IX. GENERAL PROVISIONS
- Amendments. The Principal may amend or revoke this Instrument at any time by a signed, dated writing or by physical cancellation, consistent with Idaho Code § 39-4510(4).
- Severability. If any provision is held invalid, the remaining provisions shall remain in full force to the maximum extent permitted by law.
- Assignment. The Agent may not delegate authority except to the extent expressly permitted herein or by Idaho law.
- Integration. This Instrument constitutes the entire agreement regarding Health Care decision-making authority and supersedes prior directives to the extent of conflict.
- Counterparts; Electronic Signature.
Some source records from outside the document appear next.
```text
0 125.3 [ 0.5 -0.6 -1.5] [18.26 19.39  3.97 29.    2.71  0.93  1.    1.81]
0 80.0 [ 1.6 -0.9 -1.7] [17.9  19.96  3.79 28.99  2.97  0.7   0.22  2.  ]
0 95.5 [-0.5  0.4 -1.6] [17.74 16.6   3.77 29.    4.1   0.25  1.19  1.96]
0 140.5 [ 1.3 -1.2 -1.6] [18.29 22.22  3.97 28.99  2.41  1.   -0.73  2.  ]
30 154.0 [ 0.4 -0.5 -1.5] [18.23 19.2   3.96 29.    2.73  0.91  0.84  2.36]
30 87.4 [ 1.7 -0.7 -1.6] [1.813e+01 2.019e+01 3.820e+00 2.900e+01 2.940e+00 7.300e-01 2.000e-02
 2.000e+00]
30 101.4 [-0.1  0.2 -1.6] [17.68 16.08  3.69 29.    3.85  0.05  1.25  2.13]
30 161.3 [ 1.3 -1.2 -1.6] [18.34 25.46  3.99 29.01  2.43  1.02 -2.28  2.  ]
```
This Instrument may be executed in counterparts and by electronic signature, each of which is deemed an original.
- Delivery of Copies. The Principal directs that executed copies be provided to the Agent, Alternate Agent(s), personal physician, and primary medical facility.
X. EXECUTION BLOCK
A. Principal
I, the undersigned Principal, sign my name to this Durable Health Care Power of Attorney & Advance Directive on the _ day of _, 20____.
[PRINCIPAL LEGAL NAME], Principal
B. Agent Acceptance
I accept the appointment as Agent and acknowledge my fiduciary duties.
[AGENT LEGAL NAME], Agent
Date: _______
C. Alternate Agent(s) Acceptance (Optional)
-
[FIRST ALTERNATE NAME]
Date: ____ -
[SECOND ALTERNATE NAME]
Date: ____
D. NOTARIZATION OR WITNESS ATTESTATION
[Choose ONE of the following formats; delete the unused option.]
OPTION 1 – NOTARY PUBLIC
State of Idaho )
County of ______ ) ss.
On this _ day of _, 20____, before me, the undersigned, a Notary Public in and for said State, personally appeared [PRINCIPAL LEGAL NAME], known to me (or satisfactorily proven) to be the person whose name is subscribed to the within instrument, and acknowledged that he/she executed the same for the purposes therein contained.
IN WITNESS WHEREOF, I hereunto set my hand and official seal.
Notary Public
My Commission Expires: ____
OPTION 2 – SINGLE QUALIFIED WITNESS
I declare under penalty of perjury that I am at least 18 years old, that I am not the Agent or Alternate Agent, not related to the Principal by blood, marriage, or adoption, not entitled to any part of the Principal’s estate, not responsible for the Principal’s medical bills, and not an employee of the Principal’s Health Care Provider, and that the Principal voluntarily signed this Instrument in my presence.
Witness Signature: _____
Printed Name: _____
Address: _____
Date: ________
[// GUIDANCE:
1. Attach any detailed treatment preferences as “Attachment A — Specific Medical Instructions.”
2. Advise the client to distribute copies to all treating physicians and carry a wallet card indicating the existence of this Instrument.
3. Consider contemporaneously executing a separate financial power of attorney for property matters.]